༺ CAPÍTULO 16. EL GRAN DESFILE ༻
https://youtu.be/VCibih9q6Vo
Visto en retrospectiva, el año 2010 se presentó agitado. La prueba de ello fueron la serie de catástrofes que dejaron su huella en la historia, eventos que irían desde el derrumbe de la mina San José en Chile hasta la filtración masiva de WikiLeaks.
Algo no muy distinto ocurrió en la industria de la música, que por el incipiente auge de las redes sociales y la formación de nuevos movimientos, parecía un constante déjà vu. No obstante, ni aquellos con más imaginación podían prever que una joven neoyorquina irrumpiría en escena, reseteando la cultura pop, ¿su nombre? Lady Gaga. Y, desde luego, ese también sería el año en que conocería a Emma Taborda.
A lo largo y ancho de sus tres pisos, el hostal tenía su propia paleta de colores. Se componía de amarillos saturados, celestes, tonos naranja, azules y profusos verdes —típicos del fileteado porteño— que hacían juego con los desgastados diseños de las baldosas ubicadas en el suelo. Aquella mañana, mientras afuera caía un aguacero, dentro de la cocina, el vapor de las ollas se condensaba al entrar en contacto con la superficie fría de las paredes.
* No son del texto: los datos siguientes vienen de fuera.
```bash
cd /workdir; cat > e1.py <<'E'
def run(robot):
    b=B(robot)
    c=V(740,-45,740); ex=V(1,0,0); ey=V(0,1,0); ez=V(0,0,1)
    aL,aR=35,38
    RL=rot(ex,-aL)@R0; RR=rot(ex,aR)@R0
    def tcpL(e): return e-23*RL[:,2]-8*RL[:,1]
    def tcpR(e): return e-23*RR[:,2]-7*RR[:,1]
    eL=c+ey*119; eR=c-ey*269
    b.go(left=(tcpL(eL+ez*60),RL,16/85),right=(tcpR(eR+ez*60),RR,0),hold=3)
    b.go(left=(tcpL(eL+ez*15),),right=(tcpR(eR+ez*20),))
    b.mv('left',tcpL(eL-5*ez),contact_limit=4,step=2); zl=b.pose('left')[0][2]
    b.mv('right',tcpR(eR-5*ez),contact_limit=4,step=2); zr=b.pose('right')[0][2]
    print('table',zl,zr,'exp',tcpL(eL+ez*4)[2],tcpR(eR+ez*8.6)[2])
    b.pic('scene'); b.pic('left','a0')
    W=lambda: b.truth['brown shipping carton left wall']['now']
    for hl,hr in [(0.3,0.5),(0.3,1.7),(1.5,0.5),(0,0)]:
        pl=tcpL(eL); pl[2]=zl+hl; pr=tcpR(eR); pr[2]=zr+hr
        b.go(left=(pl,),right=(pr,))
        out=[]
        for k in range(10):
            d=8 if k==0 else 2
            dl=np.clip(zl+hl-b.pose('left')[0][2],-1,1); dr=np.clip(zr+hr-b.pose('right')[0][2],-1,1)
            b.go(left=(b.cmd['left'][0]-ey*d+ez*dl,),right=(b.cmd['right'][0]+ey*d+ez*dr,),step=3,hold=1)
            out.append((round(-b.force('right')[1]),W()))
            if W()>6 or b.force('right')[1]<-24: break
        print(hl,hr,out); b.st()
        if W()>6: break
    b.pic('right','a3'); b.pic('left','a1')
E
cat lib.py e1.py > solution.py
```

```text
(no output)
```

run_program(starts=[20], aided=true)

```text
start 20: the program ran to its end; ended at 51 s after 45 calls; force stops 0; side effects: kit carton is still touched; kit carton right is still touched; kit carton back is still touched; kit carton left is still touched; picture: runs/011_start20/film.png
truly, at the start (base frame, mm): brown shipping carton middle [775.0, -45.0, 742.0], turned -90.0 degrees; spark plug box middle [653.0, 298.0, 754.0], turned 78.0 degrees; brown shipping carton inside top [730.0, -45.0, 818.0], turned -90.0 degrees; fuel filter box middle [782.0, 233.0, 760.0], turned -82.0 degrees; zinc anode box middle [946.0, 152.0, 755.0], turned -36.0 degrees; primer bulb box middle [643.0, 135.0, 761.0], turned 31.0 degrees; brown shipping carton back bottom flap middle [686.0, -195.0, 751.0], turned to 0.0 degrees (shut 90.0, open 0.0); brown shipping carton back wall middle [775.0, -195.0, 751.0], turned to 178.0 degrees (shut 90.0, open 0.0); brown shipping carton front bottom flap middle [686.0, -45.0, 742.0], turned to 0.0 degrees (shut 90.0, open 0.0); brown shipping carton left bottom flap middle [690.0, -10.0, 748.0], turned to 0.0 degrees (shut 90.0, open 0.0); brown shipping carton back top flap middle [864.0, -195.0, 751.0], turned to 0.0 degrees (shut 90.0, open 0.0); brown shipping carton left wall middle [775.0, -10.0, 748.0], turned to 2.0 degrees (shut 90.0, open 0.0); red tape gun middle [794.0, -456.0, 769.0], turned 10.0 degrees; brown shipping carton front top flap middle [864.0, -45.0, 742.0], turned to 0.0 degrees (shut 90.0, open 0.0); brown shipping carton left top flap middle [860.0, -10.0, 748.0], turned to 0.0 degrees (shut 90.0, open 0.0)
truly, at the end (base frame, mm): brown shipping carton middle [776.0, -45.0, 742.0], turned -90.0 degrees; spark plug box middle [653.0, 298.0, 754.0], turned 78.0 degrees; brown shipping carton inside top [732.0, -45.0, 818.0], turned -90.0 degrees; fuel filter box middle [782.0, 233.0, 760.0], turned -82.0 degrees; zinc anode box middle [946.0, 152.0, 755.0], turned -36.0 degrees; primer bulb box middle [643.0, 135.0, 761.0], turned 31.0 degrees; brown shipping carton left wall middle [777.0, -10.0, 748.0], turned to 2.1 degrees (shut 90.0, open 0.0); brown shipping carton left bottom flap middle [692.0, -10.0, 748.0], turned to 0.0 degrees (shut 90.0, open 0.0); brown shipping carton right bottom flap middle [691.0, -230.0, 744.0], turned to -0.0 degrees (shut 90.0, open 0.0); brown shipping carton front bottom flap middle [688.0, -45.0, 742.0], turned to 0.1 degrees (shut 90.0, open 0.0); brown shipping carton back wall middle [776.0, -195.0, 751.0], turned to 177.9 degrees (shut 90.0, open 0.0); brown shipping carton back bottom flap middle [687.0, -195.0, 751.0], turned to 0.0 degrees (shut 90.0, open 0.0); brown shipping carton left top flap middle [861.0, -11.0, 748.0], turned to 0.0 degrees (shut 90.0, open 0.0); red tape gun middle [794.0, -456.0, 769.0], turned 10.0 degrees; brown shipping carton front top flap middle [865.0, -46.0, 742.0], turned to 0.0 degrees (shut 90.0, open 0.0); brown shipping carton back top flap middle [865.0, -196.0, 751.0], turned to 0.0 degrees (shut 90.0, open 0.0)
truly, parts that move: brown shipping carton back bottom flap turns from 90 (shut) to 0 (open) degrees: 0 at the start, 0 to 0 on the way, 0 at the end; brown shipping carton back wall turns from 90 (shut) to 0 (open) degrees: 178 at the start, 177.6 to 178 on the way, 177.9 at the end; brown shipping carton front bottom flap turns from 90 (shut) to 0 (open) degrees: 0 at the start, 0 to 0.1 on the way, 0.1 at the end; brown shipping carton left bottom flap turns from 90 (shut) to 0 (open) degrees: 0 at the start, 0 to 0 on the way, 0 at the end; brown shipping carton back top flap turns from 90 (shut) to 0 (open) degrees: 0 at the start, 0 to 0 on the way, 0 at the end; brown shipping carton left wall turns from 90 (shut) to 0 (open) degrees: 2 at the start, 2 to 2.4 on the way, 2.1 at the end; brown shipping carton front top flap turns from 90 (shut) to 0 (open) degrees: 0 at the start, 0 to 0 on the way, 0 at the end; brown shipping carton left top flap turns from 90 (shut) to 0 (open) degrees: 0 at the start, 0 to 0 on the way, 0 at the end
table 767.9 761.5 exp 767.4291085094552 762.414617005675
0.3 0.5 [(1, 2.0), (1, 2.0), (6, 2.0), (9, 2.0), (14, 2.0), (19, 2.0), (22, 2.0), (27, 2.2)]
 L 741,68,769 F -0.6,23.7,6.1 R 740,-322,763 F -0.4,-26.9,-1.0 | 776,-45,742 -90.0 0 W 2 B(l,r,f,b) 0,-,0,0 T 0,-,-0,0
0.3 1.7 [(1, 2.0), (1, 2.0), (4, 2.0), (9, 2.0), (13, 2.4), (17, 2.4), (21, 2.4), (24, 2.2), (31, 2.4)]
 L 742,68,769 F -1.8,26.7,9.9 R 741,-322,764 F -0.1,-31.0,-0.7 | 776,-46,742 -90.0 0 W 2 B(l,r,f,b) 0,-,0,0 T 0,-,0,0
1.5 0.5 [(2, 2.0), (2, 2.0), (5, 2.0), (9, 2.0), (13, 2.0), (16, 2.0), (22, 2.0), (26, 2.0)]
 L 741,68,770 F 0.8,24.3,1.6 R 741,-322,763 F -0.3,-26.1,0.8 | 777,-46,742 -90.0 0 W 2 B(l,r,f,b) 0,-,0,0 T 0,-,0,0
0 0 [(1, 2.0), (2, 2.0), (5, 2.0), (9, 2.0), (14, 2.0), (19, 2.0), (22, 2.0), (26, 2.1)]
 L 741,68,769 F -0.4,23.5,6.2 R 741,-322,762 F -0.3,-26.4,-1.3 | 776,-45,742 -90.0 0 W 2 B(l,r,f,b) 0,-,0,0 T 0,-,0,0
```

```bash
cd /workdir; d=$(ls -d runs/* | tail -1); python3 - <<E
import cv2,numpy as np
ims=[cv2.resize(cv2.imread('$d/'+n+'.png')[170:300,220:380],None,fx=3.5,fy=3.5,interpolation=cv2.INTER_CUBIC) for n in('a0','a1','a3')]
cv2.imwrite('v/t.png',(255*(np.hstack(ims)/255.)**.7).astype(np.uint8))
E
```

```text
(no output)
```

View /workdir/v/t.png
Josefa y yo estábamos solos, deambulando por el segundo piso, yendo y viniendo entre la cocina y la habitación n.º 16, acarreando los utensilios necesarios para ejecutar nuestra tarea culinaria. Cabe señalar que caía tanta agua que el frío nos calaba hasta los huesos, y ni siquiera la lumbre de la hornalla lograba calentarnos.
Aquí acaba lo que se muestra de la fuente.